- Господа… Господа, я должен… должен сейчас перейти к самой сложной части предложения Мюллера… Поскольку то решение, которое… которое мы только что приняли по вопросу трех… по вопросу четырех заложников… это только половина решения… И даже не половина – только вступление к проблеме, намного более сложной…
В очередной раз гробовая тишина овладела залом. Было слышно лишь аллергический насморк Кржижановского – адвокат не мог дышать без легкого посвиста. Вместе с дымом над головами вздымался страх – предчувствие катаклизма, привитое тоном хозяина. Первым отозвался Брусь:
- Выходит, это еще не конец?...
- Что-то мне кажется – это только начало, - просопел Малевич.
Хануш уставился на Тарловского.
- Пан граф…
- Да?
- … Пан граф, вы нам сказали, что Мюллер желает взять деньги за четырех заложников!
- Он требует не только деньги… Он говорит, что должен иметь десять заложников…
- То есть, что он должен расстрелять десять заложников, я правильно понял? - спросил Клос.
- Ну, если виновные… если те, кто взорвал поезд сами не объявятся до завтрашнего утра…
- Мы прекрасно знаем, что не объявятся! – напомнил ему Малевич. – То есть, когда мы выкупим четырех арестованных, Мюллер арестует четырех других, чтобы баланс сходился. Я правильно говорю, пан граф?
- Да, правильно.
Очередную фазу смертельной тишины прервал переполненный болью голос ксендза:
- А вам казалось, что вы спасли четыре жизни…

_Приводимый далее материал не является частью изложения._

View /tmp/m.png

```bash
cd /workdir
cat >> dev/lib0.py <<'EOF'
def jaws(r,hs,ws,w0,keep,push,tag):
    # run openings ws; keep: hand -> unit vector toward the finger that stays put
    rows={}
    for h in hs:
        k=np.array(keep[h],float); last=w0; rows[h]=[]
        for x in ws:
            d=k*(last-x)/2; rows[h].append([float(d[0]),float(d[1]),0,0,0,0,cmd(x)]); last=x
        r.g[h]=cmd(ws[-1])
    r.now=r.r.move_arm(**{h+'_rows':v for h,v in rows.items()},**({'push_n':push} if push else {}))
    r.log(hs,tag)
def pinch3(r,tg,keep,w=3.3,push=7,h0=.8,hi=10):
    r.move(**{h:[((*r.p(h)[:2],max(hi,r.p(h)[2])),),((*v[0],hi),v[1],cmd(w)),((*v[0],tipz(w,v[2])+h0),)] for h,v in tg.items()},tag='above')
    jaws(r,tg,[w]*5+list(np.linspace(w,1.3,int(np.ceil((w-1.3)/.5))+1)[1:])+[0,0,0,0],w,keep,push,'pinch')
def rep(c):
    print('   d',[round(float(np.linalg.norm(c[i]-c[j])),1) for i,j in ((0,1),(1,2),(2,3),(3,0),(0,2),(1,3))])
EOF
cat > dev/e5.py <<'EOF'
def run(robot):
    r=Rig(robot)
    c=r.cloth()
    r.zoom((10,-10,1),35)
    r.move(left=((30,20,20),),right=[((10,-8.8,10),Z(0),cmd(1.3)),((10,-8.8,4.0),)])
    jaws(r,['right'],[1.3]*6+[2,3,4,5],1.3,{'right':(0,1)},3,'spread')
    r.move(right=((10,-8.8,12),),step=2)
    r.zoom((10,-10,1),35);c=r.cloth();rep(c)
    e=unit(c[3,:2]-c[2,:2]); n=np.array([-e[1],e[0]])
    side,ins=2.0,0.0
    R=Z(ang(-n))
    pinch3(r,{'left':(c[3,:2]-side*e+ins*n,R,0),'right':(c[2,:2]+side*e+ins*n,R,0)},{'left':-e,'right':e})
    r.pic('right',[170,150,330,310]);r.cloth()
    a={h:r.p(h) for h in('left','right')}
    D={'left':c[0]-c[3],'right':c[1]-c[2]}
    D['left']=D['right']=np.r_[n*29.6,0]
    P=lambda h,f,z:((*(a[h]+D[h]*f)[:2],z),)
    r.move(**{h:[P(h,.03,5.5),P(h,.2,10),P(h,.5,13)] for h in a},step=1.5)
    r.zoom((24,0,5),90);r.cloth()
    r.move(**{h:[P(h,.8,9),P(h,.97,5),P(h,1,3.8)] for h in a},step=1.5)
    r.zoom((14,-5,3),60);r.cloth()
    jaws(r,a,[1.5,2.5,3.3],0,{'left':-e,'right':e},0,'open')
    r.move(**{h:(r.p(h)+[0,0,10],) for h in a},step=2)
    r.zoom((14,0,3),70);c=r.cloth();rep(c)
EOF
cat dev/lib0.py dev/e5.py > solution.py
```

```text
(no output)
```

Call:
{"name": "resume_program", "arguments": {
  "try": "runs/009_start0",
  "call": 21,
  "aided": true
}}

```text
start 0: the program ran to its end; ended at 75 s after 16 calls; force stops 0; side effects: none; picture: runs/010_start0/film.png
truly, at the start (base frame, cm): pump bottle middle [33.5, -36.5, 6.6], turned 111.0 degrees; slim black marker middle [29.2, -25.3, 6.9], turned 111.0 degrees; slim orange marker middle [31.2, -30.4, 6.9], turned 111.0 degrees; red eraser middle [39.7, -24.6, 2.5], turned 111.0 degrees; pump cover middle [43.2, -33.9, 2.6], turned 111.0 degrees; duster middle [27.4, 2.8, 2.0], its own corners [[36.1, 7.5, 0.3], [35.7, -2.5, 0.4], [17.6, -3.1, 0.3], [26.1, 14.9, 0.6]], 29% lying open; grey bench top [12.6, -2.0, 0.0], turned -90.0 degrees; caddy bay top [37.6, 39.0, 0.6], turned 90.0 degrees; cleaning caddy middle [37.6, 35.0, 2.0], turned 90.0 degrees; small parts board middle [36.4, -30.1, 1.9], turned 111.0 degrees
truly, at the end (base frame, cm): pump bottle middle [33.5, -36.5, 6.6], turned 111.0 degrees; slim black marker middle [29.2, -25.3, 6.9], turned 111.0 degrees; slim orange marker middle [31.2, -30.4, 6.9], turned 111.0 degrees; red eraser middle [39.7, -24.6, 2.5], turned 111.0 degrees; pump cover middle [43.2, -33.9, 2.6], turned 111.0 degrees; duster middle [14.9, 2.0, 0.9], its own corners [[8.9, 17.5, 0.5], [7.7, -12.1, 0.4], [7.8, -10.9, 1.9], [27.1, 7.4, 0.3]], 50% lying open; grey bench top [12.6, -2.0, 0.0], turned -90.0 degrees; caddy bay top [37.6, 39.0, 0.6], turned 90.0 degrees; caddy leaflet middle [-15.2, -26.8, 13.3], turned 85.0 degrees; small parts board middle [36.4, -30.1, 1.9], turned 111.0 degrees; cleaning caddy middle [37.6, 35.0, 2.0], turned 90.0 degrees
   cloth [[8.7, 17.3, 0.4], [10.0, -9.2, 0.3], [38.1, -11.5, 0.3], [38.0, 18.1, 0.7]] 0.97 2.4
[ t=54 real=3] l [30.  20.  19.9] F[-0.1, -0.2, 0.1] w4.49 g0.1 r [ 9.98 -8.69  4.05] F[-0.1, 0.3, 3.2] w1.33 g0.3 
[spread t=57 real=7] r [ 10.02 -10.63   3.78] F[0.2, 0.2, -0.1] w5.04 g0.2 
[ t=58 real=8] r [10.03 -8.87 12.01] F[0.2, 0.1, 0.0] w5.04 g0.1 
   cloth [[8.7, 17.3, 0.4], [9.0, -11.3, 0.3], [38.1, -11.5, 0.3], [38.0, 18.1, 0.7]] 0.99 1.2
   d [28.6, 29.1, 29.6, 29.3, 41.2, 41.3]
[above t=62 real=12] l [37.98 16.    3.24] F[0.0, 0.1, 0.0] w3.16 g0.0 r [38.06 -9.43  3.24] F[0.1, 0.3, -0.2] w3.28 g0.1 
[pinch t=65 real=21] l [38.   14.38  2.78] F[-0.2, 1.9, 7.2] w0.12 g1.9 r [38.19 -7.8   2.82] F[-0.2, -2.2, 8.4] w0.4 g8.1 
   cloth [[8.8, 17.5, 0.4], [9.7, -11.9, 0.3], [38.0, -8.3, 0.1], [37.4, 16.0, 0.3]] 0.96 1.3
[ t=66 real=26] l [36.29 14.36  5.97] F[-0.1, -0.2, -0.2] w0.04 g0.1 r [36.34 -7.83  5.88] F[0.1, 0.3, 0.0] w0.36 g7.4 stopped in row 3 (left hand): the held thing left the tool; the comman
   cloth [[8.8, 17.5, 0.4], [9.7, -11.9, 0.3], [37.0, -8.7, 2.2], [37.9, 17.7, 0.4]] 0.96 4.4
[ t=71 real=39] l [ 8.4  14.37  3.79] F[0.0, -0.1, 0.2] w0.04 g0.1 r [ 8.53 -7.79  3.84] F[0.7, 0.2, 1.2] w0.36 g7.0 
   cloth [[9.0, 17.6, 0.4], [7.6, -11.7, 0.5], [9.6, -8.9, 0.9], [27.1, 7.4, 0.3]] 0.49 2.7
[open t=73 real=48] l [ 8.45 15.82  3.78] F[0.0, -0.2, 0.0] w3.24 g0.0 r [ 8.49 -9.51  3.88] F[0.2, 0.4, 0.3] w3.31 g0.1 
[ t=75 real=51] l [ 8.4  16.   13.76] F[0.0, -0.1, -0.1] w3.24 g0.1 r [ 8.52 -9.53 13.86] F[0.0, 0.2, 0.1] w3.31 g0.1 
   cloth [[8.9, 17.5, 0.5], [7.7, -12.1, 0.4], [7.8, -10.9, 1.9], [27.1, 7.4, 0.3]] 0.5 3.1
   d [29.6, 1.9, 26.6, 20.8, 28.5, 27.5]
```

Тарловского парализовал страх, но больше ждать он уже не мог:
- Но самое страшное, господа – Мюллер требует, чтобы мы указали этих четырех.
- Что-о-о?!!!
Этот совместный возглас вырвался у нескольких присутствующих, но до старшего сержанта Годлевского еще не дошло:
- Не понял, пан граф. Но… ведь мы выбрали четверых, и укажем их…
Графа опередил Кржижановский, объясняя полицейскому:
- Пан старший сержант, Мюллер потребовал, чтобы помимо тех четырех, которых можно выкупить, указать четырех других – чтобы арестовать их.
- Для замены! – помог ему Брусь.
- То есть, для расстрела! – завершил тему Малевич.
- И вы, пан граф, приняли это требование? – удивился Хануш.
- Я только выслушал Мюллера, а вот принять это требование или отбросить его – мы должны совместно, здесь и сейчас.
- А если мы откажемся?
- Тогда обмена не будет, все дело закончится ничем, поскольку это второе требование Мюллер выставил в качестве sine qua non.
Малевич хлопнул себя ладонью по колену, словно человек, услышавший замечательный анекдот.
- Так вот оно что… вот почему мы удостоились чести посидеть за родовым столом графов Тарловских! Вы хотите, пан граф, сделать ответственность за преступление групповой, перекинуть ее на наши души!
- Абсолютно верно, пан магистратор, - признался Тарловский. – На вас и на себя. Сам я такого решения принять не мог.
- Подобного рода решения нельзя принимать никому, братья! – загремел Гаврилко, испепеляя графа взглядом.
Несколько человек (Малевич, Хануш, Брусь и Седляк) согласились с ксендзом, кивая головами. Но поднялся только доктор. Стул он отодвинул резко, даже запищал паркет, и процедил на прекрасном французском:
- Merci bien, monsieur le comte! Je ne veux pas participer![17]
И, не прощаясь, он направился к двери. Осмелившись поведением Хануша, Брусь тоже поднялся с места со словами:
- Тут вы, пан граф, просчитались, думая, что мы примем участие в этом… в этом убийстве! Я тоже объявляю пас! Такую грязную игру я не принимаю.
Стоящего почти у двери Хануша догнал язвительный голос Мертеля:
- Mes felicitations, cher docteur!... Oh, pardonnez moi - cher directeur![18]
Удивленный Хануш повернулся:
- Это вы мне?
- Ну естественно, один только вы среди нас являетесь врачом, cher docteur. А по-французски я говорю, поскольку вы так красиво промолвили на этом языке культурных людей. Еще раз: mes felicitations, monsieur le directeur![19]
- Что вы хотите этим сказать?!
- Удивительно!... Вы так замечательно говорите по-французски, и не поняли столь простого предложения? Просто я выразил вам сои поздравления, пан директор городской больницы!
- Я не директор, пан Мертель.
- От этого вас отделяет всего четыре шага. В тот самый момент, когда вы переступите порог и покинете нас, не желая пятнать собственную совесть – вы подпишете приговор профессору Стасинке, которого мы, что ни говори, собрались выкупить.